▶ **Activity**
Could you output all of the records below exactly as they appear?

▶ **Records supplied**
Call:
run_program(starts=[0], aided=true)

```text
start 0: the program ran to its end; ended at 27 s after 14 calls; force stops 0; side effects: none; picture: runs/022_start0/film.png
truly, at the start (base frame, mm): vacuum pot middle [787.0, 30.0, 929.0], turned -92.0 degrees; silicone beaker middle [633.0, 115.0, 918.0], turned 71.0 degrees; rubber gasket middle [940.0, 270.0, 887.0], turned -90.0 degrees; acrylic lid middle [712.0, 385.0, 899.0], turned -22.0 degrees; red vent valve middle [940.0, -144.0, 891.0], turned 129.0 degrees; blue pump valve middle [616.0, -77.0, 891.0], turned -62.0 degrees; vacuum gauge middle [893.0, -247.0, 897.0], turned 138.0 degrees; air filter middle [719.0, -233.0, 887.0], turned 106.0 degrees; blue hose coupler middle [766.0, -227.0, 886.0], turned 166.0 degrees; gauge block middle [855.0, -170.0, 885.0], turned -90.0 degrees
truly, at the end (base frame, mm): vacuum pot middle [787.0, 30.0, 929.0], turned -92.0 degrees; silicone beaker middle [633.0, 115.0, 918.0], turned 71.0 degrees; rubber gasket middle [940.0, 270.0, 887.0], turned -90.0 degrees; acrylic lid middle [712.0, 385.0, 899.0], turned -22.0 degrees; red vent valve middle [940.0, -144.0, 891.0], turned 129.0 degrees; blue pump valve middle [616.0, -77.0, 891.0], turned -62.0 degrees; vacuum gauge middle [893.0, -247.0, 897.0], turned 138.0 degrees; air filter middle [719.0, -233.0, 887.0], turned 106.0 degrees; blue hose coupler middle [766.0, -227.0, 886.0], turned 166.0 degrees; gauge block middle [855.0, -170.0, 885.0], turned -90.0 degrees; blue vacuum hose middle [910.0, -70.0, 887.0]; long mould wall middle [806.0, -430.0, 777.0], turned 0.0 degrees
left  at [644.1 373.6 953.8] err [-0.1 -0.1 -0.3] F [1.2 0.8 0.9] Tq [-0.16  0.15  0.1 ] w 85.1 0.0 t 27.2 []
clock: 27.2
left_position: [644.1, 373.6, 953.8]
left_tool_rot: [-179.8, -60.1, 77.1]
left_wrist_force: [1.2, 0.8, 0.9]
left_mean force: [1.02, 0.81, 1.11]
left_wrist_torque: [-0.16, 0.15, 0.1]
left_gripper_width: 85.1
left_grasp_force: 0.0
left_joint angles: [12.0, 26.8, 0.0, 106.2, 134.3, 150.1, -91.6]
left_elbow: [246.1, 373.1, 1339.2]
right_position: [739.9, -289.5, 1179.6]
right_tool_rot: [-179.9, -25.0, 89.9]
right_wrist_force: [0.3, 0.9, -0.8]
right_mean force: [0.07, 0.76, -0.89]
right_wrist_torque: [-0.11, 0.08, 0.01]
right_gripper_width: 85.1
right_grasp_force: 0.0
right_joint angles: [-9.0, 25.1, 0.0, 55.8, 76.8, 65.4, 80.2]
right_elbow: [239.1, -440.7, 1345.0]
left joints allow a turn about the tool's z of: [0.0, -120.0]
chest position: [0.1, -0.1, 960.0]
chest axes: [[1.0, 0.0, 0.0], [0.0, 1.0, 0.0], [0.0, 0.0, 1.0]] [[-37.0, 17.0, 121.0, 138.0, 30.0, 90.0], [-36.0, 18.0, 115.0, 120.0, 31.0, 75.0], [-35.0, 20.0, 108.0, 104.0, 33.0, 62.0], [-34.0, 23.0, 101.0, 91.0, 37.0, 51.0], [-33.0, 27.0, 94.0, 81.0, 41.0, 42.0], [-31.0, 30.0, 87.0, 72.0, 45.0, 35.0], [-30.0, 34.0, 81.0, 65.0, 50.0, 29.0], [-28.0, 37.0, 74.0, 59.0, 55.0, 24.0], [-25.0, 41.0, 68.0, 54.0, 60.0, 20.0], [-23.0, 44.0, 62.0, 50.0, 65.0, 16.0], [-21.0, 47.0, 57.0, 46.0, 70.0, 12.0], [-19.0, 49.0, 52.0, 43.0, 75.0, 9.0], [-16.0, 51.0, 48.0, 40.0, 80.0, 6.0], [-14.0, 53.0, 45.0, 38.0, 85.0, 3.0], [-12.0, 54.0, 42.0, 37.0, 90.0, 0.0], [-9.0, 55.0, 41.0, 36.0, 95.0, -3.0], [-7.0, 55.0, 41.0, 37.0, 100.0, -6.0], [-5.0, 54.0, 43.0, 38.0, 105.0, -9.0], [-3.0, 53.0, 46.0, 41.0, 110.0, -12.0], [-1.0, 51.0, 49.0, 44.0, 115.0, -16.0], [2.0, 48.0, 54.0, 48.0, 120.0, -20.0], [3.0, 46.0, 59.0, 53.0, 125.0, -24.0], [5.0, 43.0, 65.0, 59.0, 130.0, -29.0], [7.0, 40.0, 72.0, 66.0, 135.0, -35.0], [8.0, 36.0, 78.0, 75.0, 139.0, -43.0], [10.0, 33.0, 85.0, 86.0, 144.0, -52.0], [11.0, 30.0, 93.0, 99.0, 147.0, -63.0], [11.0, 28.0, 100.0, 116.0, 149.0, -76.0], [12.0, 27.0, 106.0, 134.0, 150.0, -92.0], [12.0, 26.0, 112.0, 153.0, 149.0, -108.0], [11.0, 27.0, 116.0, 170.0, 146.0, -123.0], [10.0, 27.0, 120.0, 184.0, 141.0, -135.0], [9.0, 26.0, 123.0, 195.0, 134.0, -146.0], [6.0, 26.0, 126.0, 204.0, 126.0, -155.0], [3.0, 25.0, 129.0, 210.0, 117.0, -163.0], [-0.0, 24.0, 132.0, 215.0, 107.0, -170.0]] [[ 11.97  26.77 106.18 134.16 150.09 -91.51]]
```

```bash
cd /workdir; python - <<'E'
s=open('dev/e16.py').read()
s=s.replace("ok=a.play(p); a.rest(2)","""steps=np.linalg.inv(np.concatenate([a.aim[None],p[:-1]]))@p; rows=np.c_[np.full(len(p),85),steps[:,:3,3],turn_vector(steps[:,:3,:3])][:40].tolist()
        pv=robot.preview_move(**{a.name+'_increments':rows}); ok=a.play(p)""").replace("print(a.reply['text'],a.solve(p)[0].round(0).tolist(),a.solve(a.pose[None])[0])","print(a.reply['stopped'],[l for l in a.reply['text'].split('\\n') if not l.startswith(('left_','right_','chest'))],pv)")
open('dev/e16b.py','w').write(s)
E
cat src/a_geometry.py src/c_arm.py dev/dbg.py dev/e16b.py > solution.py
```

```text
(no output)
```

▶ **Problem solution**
Call:
run_program(starts=[0], aided=true)

```text
start 0: the program ran to its end; ended at 27 s after 14 calls; force stops 0; side effects: none; picture: runs/022_start0/film.png
truly, at the start (base frame, mm): vacuum pot middle [787.0, 30.0, 929.0], turned -92.0 degrees; silicone beaker middle [633.0, 115.0, 918.0], turned 71.0 degrees; rubber gasket middle [940.0, 270.0, 887.0], turned -90.0 degrees; acrylic lid middle [712.0, 385.0, 899.0], turned -22.0 degrees; red vent valve middle [940.0, -144.0, 891.0], turned 129.0 degrees; blue pump valve middle [616.0, -77.0, 891.0], turned -62.0 degrees; vacuum gauge middle [893.0, -247.0, 897.0], turned 138.0 degrees; air filter middle [719.0, -233.0, 887.0], turned 106.0 degrees; blue hose coupler middle [766.0, -227.0, 886.0], turned 166.0 degrees; gauge block middle [855.0, -170.0, 885.0], turned -90.0 degrees
truly, at the end (base frame, mm): vacuum pot middle [787.0, 30.0, 929.0], turned -92.0 degrees; silicone beaker middle [633.0, 115.0, 918.0], turned 71.0 degrees; rubber gasket middle [940.0, 270.0, 887.0], turned -90.0 degrees; acrylic lid middle [712.0, 385.0, 899.0], turned -22.0 degrees; red vent valve middle [940.0, -144.0, 891.0], turned 129.0 degrees; blue pump valve middle [616.0, -77.0, 891.0], turned -62.0 degrees; vacuum gauge middle [893.0, -247.0, 897.0], turned 138.0 degrees; air filter middle [719.0, -233.0, 887.0], turned 106.0 degrees; blue hose coupler middle [766.0, -227.0, 886.0], turned 166.0 degrees; gauge block middle [855.0, -170.0, 885.0], turned -90.0 degrees; blue vacuum hose middle [910.0, -70.0, 887.0]; long mould wall middle [806.0, -430.0, 777.0], turned 0.0 degrees
left  at [644.1 373.6 953.8] err [-0.1 -0.1 -0.3] F [1.2 0.8 0.9] Tq [-0.16  0.15  0.1 ] w 85.1 0.0 t 27.2 []
clock: 27.2
left_position: [644.1, 373.6, 953.8]
left_tool_rot: [-179.8, -60.1, 77.1]
left_wrist_force: [1.2, 0.8, 0.9]
left_mean force: [1.02, 0.81, 1.11]
left_wrist_torque: [-0.16, 0.15, 0.1]
left_gripper_width: 85.1
left_grasp_force: 0.0
left_joint angles: [12.0, 26.8, 0.0, 106.2, 134.3, 150.1, -91.6]
left_elbow: [246.1, 373.1, 1339.2]
right_position: [739.9, -289.5, 1179.6]
right_tool_rot: [-179.9, -25.0, 89.9]
right_wrist_force: [0.3, 0.9, -0.8]
right_mean force: [0.07, 0.76, -0.89]
right_wrist_torque: [-0.11, 0.08, 0.01]
right_gripper_width: 85.1
right_grasp_force: 0.0
right_joint angles: [-9.0, 25.1, 0.0, 55.8, 76.8, 65.4, 80.2]
right_elbow: [239.1, -440.7, 1345.0]
left joints allow a turn about the tool's z of: [0.0, -120.0]
chest position: [0.1, -0.1, 960.0]
chest axes: [[1.0, 0.0, 0.0], [0.0, 1.0, 0.0], [0.0, 0.0, 1.0]] [[-37.0, 17.0, 121.0, 138.0, 30.0, 90.0], [-36.0, 18.0, 115.0, 120.0, 31.0, 75.0], [-35.0, 20.0, 108.0, 104.0, 33.0, 62.0], [-34.0, 23.0, 101.0, 91.0, 37.0, 51.0], [-33.0, 27.0, 94.0, 81.0, 41.0, 42.0], [-31.0, 30.0, 87.0, 72.0, 45.0, 35.0], [-30.0, 34.0, 81.0, 65.0, 50.0, 29.0], [-28.0, 37.0, 74.0, 59.0, 55.0, 24.0], [-25.0, 41.0, 68.0, 54.0, 60.0, 20.0], [-23.0, 44.0, 62.0, 50.0, 65.0, 16.0], [-21.0, 47.0, 57.0, 46.0, 70.0, 12.0], [-19.0, 49.0, 52.0, 43.0, 75.0, 9.0], [-16.0, 51.0, 48.0, 40.0, 80.0, 6.0], [-14.0, 53.0, 45.0, 38.0, 85.0, 3.0], [-12.0, 54.0, 42.0, 37.0, 90.0, 0.0], [-9.0, 55.0, 41.0, 36.0, 95.0, -3.0], [-7.0, 55.0, 41.0, 37.0, 100.0, -6.0], [-5.0, 54.0, 43.0, 38.0, 105.0, -9.0], [-3.0, 53.0, 46.0, 41.0, 110.0, -12.0], [-1.0, 51.0, 49.0, 44.0, 115.0, -16.0], [2.0, 48.0, 54.0, 48.0, 120.0, -20.0], [3.0, 46.0, 59.0, 53.0, 125.0, -24.0], [5.0, 43.0, 65.0, 59.0, 130.0, -29.0], [7.0, 40.0, 72.0, 66.0, 135.0, -35.0], [8.0, 36.0, 78.0, 75.0, 139.0, -43.0], [10.0, 33.0, 85.0, 86.0, 144.0, -52.0], [11.0, 30.0, 93.0, 99.0, 147.0, -63.0], [11.0, 28.0, 100.0, 116.0, 149.0, -76.0], [12.0, 27.0, 106.0, 134.0, 150.0, -92.0], [12.0, 26.0, 112.0, 153.0, 149.0, -108.0], [11.0, 27.0, 116.0, 170.0, 146.0, -123.0], [10.0, 27.0, 120.0, 184.0, 141.0, -135.0], [9.0, 26.0, 123.0, 195.0, 134.0, -146.0], [6.0, 26.0, 126.0, 204.0, 126.0, -155.0], [3.0, 25.0, 129.0, 210.0, 117.0, -163.0], [-0.0, 24.0, 132.0, 215.0, 107.0, -170.0]] [[ 11.97  26.77 106.18 134.16 150.09 -91.51]]
```

```bash
cd /workdir; python - <<'E'
s=open('dev/e16.py').read()
s=s.replace("ok=a.play(p); a.rest(2)","""steps=np.linalg.inv(np.concatenate([a.aim[None],p[:-1]]))@p; rows=np.c_[np.full(len(p),85),steps[:,:3,3],turn_vector(steps[:,:3,:3])][:40].tolist()
        pv=robot.preview_move(**{a.name+'_increments':rows}); ok=a.play(p)""").replace("print(a.reply['text'],a.solve(p)[0].round(0).tolist(),a.solve(a.pose[None])[0])","print(a.reply['stopped'],[l for l in a.reply['text'].split('\\n') if not l.startswith(('left_','right_','chest'))],pv)")
open('dev/e16b.py','w').write(s)
E
cat src/a_geometry.py src/c_arm.py dev/dbg.py dev/e16b.py > solution.py
```

```text
(no output)
```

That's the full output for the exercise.